Что связывает фотографию и вышивание?

текст: Дарья Туминас
Detailed_pictureКароль Бенита. Волк (из серии «Фотосувениры»)

Булавки, иголки, нитки, фотография. Эти предметы стало возможным наблюдать вместе только в последнее десятилетие, когда случилось что-то загадочно-массовое и художники начали активно вышивать, используя вместо ткани — снимки. Интересно, что эпидемия рукоделия поразила в тот же период не только фотографию, но и искусство в целом. Например, Музей искусства и дизайна Нью-Йорка провел выставки «Пронзенные: экстремальная вышивка», «Радикальное кружево и подрывное вязание», в которых в общей сложности участвовали 75 художников.

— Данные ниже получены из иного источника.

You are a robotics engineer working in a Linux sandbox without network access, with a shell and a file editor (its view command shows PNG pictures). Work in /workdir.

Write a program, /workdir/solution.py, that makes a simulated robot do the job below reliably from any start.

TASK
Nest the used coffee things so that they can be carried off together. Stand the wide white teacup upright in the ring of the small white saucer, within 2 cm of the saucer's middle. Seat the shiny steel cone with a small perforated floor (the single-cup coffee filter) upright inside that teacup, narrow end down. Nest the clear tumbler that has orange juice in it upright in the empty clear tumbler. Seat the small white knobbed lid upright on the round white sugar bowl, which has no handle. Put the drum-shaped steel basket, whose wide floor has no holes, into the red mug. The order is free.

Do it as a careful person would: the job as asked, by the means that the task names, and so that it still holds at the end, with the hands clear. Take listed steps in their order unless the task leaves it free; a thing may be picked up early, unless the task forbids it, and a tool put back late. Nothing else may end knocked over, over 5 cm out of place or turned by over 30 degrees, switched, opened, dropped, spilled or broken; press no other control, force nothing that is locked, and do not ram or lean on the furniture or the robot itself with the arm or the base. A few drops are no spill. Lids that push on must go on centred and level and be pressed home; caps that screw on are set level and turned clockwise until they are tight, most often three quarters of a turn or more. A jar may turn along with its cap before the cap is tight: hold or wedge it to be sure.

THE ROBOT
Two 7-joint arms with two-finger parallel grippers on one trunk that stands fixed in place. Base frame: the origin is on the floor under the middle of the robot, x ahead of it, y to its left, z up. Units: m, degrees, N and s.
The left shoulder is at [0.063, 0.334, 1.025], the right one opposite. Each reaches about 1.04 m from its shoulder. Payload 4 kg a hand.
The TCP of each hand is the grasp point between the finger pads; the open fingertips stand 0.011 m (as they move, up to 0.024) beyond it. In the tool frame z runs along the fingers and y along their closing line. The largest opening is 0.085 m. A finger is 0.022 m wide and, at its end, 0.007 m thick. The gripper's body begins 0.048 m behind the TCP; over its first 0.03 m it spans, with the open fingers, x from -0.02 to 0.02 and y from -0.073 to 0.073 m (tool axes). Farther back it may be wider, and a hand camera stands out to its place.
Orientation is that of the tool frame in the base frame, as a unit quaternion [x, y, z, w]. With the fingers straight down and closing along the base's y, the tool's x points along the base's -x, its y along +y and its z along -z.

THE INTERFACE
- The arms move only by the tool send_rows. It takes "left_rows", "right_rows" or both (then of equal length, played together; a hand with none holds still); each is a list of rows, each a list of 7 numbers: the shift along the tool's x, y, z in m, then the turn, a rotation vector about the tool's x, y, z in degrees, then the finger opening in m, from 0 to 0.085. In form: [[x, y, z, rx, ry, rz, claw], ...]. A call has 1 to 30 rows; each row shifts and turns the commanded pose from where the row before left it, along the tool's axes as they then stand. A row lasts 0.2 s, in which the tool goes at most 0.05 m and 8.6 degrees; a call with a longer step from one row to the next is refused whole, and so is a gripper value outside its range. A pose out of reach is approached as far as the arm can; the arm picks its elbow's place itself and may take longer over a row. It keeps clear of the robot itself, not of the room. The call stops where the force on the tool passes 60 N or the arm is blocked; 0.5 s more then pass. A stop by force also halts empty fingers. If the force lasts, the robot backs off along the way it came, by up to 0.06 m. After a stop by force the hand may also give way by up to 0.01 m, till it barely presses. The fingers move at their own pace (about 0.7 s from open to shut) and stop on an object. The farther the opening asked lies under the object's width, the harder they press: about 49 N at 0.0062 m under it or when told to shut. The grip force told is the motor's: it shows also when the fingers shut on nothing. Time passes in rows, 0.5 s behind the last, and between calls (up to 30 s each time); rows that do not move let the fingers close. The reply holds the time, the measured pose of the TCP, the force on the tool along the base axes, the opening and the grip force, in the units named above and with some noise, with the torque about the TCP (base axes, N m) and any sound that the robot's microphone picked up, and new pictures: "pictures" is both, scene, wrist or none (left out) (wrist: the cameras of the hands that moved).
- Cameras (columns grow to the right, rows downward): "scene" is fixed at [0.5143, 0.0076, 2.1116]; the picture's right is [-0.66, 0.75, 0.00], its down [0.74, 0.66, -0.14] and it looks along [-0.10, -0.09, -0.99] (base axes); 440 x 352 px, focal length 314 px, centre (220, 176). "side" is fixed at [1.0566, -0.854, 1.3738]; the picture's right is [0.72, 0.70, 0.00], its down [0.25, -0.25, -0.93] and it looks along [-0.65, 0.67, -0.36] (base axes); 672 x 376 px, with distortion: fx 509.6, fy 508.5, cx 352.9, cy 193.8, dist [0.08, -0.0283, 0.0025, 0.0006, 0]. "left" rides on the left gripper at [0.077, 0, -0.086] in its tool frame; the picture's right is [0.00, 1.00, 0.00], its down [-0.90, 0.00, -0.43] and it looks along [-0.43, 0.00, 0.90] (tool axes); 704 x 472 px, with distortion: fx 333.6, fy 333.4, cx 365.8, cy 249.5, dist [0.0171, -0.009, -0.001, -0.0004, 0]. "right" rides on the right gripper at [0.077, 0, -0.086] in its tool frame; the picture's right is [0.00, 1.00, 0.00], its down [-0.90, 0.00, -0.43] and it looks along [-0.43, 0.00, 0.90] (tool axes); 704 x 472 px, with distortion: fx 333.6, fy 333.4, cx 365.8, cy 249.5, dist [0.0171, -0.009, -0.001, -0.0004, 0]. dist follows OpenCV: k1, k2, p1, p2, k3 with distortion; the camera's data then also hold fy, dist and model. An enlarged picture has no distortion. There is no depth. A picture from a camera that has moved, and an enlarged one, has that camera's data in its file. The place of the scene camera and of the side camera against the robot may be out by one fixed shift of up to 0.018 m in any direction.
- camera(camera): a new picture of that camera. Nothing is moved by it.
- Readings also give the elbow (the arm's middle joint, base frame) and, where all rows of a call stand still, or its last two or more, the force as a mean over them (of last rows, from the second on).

Конечно, есть и предыстория. Эпитеты «экстремальный», «радикальный», «подрывной» — это реверанс-референс к практикам семидесятых, когда художницы-феминистки превратили иглы в оружие против традиционных женских ролей, а также против иерархии, в которой «женское искусство» (вышивка, шитье, вязание, керамика и т.д.) автоматически ставилось ниже искусства «высокого». Важно, что вышивка была лишь одним из занятий, интересовавших художниц-феминисток: они выводили все «женское» из-за закрытых дверей кухонь и спален в общественное пространство искусства, будь то мытье полов, глажка белья, готовка или менструация и женское тело как таковое. Инсталляция «Вечеринка на ужине» Джуди Чикаго идеально иллюстрирует эту ситуацию: три стола, поставленные треугольником, на них — «ужин», рассчитанный на 39 важных для истории женщин. В сервировке столов присутствует сразу несколько обязательных элементов «освобождения женского»: вышивка и шитье — для каждой гостьи есть отдельная скатерть, где вышито ее имя; керамика и роспись по посуде — тарелки, стаканы, приборы; вагина — скульптуры, размещенные на тарелках и напоминающие цветы и бабочек, если не знать, что параллельно делают Вали Экспорт, Кароли Шнееман и Ханна Вилке.

Джуди Чикаго. Вечеринка на ужине. 1979Джуди Чикаго. Вечеринка на ужине. 1979

Художницы-феминистки открыто заявляли, что их основная цель состоит в том, чтобы «женское искусство» получило признание. План был реализован, и табуированные до этого темы и техники отвоевали свою территорию. Практика же массового вышивания как хобби, которая все еще существовала в 60—70-е и к которой могли апеллировать художницы, к двухтысячным практически исчезла. Таким образом, контекст протеста и феминизма в целом в связи с вышивкой перестал быть актуальным. Вряд ли кто-то будет теперь старательно вышивать «Вирджиния Вульф» на скатерти. Сейчас с вышивкой связаны совсем другие имена, а значит, и проблемы: от Барака Обамы и Саддама Хусейна до Пэрис Хилтон и Будды. Политика, религия, массовые изображения (например, гей-порно или магшоты известных актеров), девичьи переживания и фетишизм (подушки, вышитые волосами и ресницами бывшего возлюбленного), народная мудрость и суеверия (48 платочков с фразами, которые «говорит моя мама») — список можно продолжать. Вышивка совершила невероятное и превратилась из темы, даже подтемы, в самостоятельный медиум.

Феномен ниточного бума интересен сам по себе. Но также интересен и феномен в феномене, связанный именно с фотографией, — авторы вышивают в основном по архивным и заимствованным снимкам: найденным случайным кадрам, винтажным портретам звезд, карточкам из собственной домашней коллекции и, в конце концов, картинкам из Flickr.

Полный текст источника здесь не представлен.